I also feel bad for his wife, who must have comforted him in his grief and loved him enough to really get him to want a life with her.
It seems like a huge mess now, and I feel sorry for everyone's pain. I especially feel bad for him and what he must have gone through during those 6 months. Everyone here knows how hard it is when a loved one goes "no contact", it feels like abandonment and betrayal all at the same time.
Just wondering - how did you expect him to handle that 6 months? Did you think he would be OK with it? Did you give him any indication ahead of time that you might be out of touch for awhile? (That would help).
I have no advice to give for the present situation, except I wish the best for all of you, somehow...

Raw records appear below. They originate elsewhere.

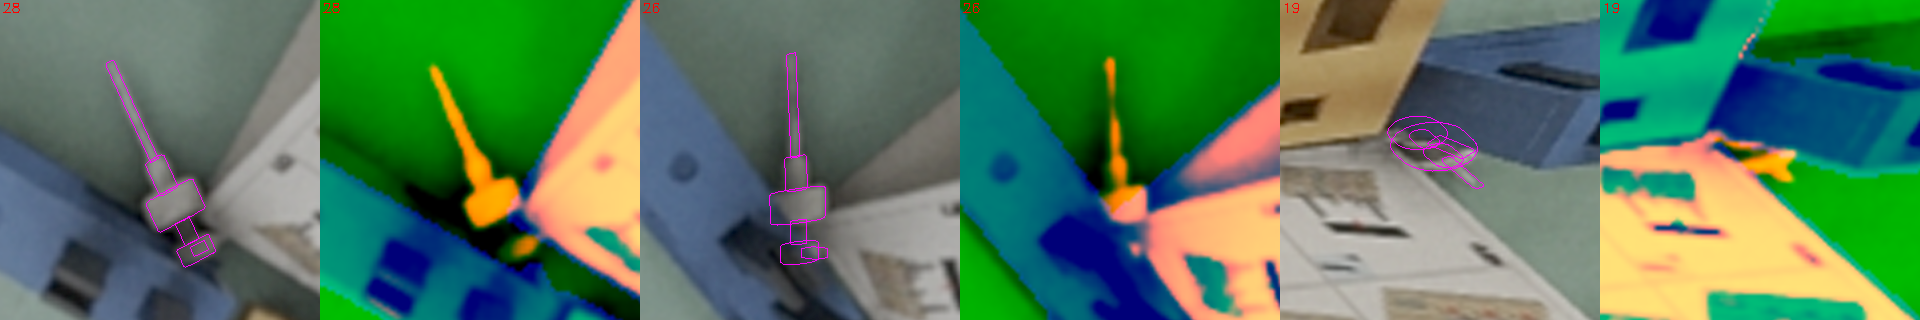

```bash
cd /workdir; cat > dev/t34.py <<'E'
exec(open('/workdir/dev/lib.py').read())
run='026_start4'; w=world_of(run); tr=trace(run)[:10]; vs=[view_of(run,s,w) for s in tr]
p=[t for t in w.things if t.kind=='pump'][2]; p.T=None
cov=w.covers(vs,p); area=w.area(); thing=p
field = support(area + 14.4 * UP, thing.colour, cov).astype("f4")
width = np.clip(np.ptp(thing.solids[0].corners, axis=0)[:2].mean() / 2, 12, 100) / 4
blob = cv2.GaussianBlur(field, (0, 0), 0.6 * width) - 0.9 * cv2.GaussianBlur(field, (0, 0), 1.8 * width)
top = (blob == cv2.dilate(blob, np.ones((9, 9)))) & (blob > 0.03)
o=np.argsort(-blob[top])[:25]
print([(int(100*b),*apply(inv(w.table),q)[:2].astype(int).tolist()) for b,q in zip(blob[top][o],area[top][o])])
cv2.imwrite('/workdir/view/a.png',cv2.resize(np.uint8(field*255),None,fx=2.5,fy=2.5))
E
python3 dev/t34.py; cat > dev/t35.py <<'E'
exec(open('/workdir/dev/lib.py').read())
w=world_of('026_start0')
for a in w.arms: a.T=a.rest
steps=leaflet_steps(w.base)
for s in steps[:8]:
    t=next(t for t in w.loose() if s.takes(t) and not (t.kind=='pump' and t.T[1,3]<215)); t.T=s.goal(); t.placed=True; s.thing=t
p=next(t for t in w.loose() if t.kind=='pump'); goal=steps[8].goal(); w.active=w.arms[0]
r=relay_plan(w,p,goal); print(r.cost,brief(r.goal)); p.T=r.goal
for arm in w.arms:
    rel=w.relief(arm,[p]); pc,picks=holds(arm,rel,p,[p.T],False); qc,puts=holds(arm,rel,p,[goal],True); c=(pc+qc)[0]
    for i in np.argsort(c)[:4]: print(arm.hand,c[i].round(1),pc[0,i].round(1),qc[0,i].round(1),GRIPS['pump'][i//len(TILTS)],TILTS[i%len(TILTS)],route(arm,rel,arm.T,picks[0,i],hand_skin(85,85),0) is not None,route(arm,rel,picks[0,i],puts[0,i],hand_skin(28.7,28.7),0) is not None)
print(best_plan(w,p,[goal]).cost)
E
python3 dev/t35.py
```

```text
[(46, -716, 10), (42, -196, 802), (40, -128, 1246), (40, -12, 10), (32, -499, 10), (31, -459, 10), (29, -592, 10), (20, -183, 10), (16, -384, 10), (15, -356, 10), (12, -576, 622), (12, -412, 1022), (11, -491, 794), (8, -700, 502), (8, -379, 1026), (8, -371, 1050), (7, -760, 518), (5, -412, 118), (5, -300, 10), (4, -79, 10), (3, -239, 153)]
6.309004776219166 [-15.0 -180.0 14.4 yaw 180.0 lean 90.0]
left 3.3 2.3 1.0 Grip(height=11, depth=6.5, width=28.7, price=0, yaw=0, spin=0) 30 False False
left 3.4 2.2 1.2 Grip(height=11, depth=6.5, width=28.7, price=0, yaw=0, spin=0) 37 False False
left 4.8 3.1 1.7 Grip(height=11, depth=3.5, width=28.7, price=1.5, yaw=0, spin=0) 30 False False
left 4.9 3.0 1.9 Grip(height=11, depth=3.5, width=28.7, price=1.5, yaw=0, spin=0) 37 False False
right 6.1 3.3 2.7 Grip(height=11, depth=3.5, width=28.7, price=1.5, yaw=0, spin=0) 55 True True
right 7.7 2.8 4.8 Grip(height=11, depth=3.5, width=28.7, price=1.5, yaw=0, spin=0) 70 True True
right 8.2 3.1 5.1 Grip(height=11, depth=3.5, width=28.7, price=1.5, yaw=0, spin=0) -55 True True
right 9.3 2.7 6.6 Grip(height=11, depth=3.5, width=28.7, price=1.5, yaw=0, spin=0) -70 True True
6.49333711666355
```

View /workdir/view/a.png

You've got a lot of choices. I
Hi Lexi,
First, thank you for the response. You are soooo very right! I wish now (and have many times over in the past 4 years) that I had not made the decision to surprise him with the divorce. He and I have talked about how things would have been so much different had I just told him. He thought it was sweet of me to want to surprise him with something so huge, but at the same time, it should have never been a 6 month surprise. He said he could have understood a week, maybe even 2, but no longer. At the time, I thought I was doing what was right by keeping him out of it. I felt that my H at the time would be watching my every move, (and he was, I had to get a restraining order), and as abusive as my H was, I didn't want him to find out about my AP and hurt him. I also didn't want my AP to ever believe that he was the main reason for my divorce, and that because of him, my daughter would be from a broken home. My AP always wanted my divorce to be something that happened because my H and I could not make it, regardless of if my AP was there or not. Also, I didn't want to tell my AP that I was leaving my H only to find myself back in the house with my H. I needed to make sure I could leave and stay gone. So many factors came into play back then, and regardless of what I thought was the right and best way to handle it, it ended up being wrong.